Чарли едва не улыбнулась. Еще немного времени в обществе этой особы – и она сочтет себя безнадежной оптимисткой.
Рут закрыла глаза и потерла затылок.
– Вы спрашивали, чего я боюсь, – чуть слышно напомнила она. – Вот именно этого.
Блантир-Лодж не был маленьким, но Чарли казалось, что из-за обилия вещей он трещит по швам. Пока Рут заваривала чай, Чарли, чтобы собраться с мыслями, осмотрела дом. Какой же дом был у Рут в Линкольне, если он без проблем вмещал все эти книги, светильники, зеркала, свечи, журналы по дизайну, шесть персидских ковров, экзотические растения, которые не в каждой оранжерее сыщешь, доску для глажения, стремянки и сушилки для белья? На диванчике лежали сразу три пледа и восемь подушек. На одной, бледно-золотистой, вышиты зеленые туфли-лодочки и изящные розовые лодыжки. «Сколько сил и времени ушло на вышивку, – подумала Чарли, – а получились ноги-обрубки!»
Между окном и вторым диваном втиснулось старомодное бюро из темного дерева, на котором стоял компьютер, а рядом примостилась совершенно неуместная здесь садовая скамья, наполовину выкрашенная в зеленый. Мебельное изобилие дополняло массивное «крылатое» кресло. Целую стену занимал стеллаж, на полках фарфор, каменные фигурки, матрешки, деревянные шарики, головы орлов, львов и оленей, сплетенные из золотой и серебряной проволоки, пластмассовые фигурки – почти узнаваемые шар, квадрат и треугольник, которые в последний момент решили сделать абстрактными, словно иначе они потеряли бы художественную ценность. Свободного пространства совершенно не осталось и, пожелай Рут Басси приобрести еще одну проволочную голову, места бы не нашлось. Создавалось впечатление, что в эту сторожку переселился владелец огромных апартаментов и перевез все свое имущество.

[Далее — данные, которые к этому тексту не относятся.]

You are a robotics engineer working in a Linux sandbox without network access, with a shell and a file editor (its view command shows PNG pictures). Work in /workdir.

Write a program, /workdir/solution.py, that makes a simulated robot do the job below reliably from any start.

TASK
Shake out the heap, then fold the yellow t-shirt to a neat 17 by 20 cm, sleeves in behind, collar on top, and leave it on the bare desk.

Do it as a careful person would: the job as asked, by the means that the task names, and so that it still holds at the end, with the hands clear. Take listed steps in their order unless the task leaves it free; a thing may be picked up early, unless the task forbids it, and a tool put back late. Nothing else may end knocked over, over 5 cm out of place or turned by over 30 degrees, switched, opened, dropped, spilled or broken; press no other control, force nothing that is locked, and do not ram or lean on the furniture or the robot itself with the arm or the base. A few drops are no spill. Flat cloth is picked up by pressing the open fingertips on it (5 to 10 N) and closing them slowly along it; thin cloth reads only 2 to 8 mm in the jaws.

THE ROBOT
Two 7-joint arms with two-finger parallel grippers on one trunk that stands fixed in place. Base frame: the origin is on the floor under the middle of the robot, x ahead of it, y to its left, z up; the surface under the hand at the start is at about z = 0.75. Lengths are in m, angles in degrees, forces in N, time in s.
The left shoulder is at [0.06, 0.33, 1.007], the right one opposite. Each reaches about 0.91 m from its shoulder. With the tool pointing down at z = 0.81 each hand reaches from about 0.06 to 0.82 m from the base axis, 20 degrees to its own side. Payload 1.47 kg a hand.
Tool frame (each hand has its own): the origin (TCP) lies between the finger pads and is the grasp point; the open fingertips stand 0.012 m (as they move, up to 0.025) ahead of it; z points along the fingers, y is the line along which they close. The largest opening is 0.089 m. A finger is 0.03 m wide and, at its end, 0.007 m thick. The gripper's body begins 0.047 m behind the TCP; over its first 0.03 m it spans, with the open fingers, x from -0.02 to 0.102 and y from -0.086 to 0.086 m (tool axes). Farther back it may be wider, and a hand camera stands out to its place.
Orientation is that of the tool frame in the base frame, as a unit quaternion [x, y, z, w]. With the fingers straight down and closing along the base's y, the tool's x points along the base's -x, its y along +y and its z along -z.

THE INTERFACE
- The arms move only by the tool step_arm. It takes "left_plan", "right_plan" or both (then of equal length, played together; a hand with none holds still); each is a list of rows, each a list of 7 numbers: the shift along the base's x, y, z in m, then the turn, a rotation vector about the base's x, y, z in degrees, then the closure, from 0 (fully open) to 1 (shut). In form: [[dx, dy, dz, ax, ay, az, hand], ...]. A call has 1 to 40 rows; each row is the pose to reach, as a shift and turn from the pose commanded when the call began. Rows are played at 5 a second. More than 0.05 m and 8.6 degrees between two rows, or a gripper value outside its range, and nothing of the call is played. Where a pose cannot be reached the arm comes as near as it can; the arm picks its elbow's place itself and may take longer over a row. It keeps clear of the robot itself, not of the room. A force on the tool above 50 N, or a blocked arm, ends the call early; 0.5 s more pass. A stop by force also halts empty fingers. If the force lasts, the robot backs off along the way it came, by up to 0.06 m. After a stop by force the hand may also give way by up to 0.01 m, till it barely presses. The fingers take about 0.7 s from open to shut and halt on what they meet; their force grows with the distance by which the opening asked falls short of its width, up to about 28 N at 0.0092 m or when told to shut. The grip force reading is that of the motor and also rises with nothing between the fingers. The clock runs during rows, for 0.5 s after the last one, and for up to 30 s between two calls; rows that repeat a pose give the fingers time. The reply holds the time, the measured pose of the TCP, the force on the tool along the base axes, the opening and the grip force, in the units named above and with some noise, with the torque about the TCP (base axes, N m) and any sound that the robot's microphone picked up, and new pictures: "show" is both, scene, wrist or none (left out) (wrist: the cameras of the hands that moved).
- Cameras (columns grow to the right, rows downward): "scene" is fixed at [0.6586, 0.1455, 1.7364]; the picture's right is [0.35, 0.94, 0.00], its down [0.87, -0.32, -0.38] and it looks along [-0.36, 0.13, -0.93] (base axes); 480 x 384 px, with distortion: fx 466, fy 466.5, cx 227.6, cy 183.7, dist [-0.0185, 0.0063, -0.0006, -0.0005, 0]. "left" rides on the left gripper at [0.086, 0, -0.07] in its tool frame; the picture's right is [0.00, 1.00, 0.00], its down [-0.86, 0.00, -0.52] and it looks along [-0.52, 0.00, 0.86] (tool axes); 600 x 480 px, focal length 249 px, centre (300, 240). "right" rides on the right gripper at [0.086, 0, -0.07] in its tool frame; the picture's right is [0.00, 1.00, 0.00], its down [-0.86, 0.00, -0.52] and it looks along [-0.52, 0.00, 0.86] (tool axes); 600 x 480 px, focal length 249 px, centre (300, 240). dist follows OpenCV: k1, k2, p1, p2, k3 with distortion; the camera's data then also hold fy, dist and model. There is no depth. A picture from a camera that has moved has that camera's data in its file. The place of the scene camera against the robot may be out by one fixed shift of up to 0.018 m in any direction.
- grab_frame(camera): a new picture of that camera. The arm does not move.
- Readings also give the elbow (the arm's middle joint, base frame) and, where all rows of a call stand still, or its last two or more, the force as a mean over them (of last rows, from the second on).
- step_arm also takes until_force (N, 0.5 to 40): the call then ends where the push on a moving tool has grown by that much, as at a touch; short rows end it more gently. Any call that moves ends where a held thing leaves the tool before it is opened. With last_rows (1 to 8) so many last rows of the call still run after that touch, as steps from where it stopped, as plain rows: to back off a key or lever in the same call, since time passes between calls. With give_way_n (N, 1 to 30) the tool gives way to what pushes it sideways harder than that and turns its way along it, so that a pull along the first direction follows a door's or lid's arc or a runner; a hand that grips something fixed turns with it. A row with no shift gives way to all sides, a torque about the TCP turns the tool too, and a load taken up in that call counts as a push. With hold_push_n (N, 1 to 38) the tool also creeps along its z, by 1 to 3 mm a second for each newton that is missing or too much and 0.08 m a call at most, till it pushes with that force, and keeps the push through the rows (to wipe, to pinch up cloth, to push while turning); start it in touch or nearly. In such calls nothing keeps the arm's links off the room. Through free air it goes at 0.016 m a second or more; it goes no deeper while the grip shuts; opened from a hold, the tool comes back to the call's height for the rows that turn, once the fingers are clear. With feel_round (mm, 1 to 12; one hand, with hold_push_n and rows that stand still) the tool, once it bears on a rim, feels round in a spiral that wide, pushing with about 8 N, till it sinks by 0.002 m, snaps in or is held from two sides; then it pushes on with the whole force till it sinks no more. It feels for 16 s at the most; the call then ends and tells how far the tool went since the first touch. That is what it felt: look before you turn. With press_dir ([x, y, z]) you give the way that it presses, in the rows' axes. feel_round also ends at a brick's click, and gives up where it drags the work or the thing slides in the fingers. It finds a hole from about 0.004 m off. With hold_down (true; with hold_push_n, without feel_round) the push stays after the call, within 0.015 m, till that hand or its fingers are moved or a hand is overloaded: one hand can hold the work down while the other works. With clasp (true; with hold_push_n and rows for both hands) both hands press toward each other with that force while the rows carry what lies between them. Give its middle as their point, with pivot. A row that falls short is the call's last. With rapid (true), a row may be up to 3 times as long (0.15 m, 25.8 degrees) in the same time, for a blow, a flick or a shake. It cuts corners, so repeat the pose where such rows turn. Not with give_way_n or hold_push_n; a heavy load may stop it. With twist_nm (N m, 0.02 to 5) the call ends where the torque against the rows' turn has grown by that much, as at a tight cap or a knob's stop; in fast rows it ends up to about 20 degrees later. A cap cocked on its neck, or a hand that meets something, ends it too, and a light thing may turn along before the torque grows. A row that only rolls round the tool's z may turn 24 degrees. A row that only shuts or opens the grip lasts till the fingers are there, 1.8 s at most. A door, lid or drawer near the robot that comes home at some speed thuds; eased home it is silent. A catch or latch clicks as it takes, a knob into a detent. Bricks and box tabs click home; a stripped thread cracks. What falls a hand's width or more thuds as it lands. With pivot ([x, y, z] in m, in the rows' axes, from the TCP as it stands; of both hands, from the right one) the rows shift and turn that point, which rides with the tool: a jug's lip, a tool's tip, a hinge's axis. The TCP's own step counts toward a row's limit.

На стенах висело как минимум тридцать картин, в основном маленькие, но была среди них и пара больших, по мнению Чарли, скорее уместных над мраморным камином огромного зала. Самая большая оказалась и самой отталкивающей. Портрет молодой брюнетки – длинные волосы, безмятежно спокойное лицо, белое платье. На лифе зияла дыра, из которой выглядывало уродливое перекошенное лицо с распахнутым ртом.
Содрогнувшись, Чарли повернулась к другой картине: перед высокой колокольней из розового камня стоял тучный бык. Рут принесла две чашки чая, хотя Чарли сейчас охотнее выпила бы водки.
– Это рама с ликторскими пучками, – объяснила Рут, увидев, что Чарли смотрит на быка. – Такой орнамент называют по-разному – фасциями, ликторскими связками, ликторскими пучками. По словам Эйдена, это древнеримский символ государственной власти – пучок розог, перевязанный лентой. Дескать, люди слабы по отдельности, но сильны вместе. То же самое он говорил про нас с ним.
– Эйден купил вам все эти картины? – полюбопытствовала Чарли.
– Нет, картины купила я сама, а Эйден сделал рамы. Он считает, что большинство картин не обрамлены должным образом. – Рут опустилась на краешек дивана.
Чарли садиться не хотелось. Из колеи выбивало напряжение Рут и мысль о том, что рано или поздно придется снова спросить ее о газетной статье. Немного настойчивости – и Рут скажет правду, но этого-то Чарли и боялась. С каждой минутой она все меньше верила, что статью та носила с собой без особой причины.
– Расскажите, из-за чего вы потеряли работу в Галерее Спиллинга.
– Разве Мэри вам не объяснила?
– Только в общих словах. Заявила, что это она виновата.
– Нет, виновата я, – сокрушенно покачала головой Рут. – Если бы только... – Она осеклась. – Вам когда-нибудь хотелось полностью переиграть какое-нибудь событие? Переиграть и поступить совсем иначе?
Любому другому человеку Чарли тут же сказала бы «да», но Рут и так слишком много о ней знала.
– Расскажите об увольнении! – сухо потребовала она. – Если нужна моя помощь, выкладывайте все, о чем умолчали в пятницу.
Рут потупилась. «Отмолчится», – решила Чарли, но, к счастью, ошиблась.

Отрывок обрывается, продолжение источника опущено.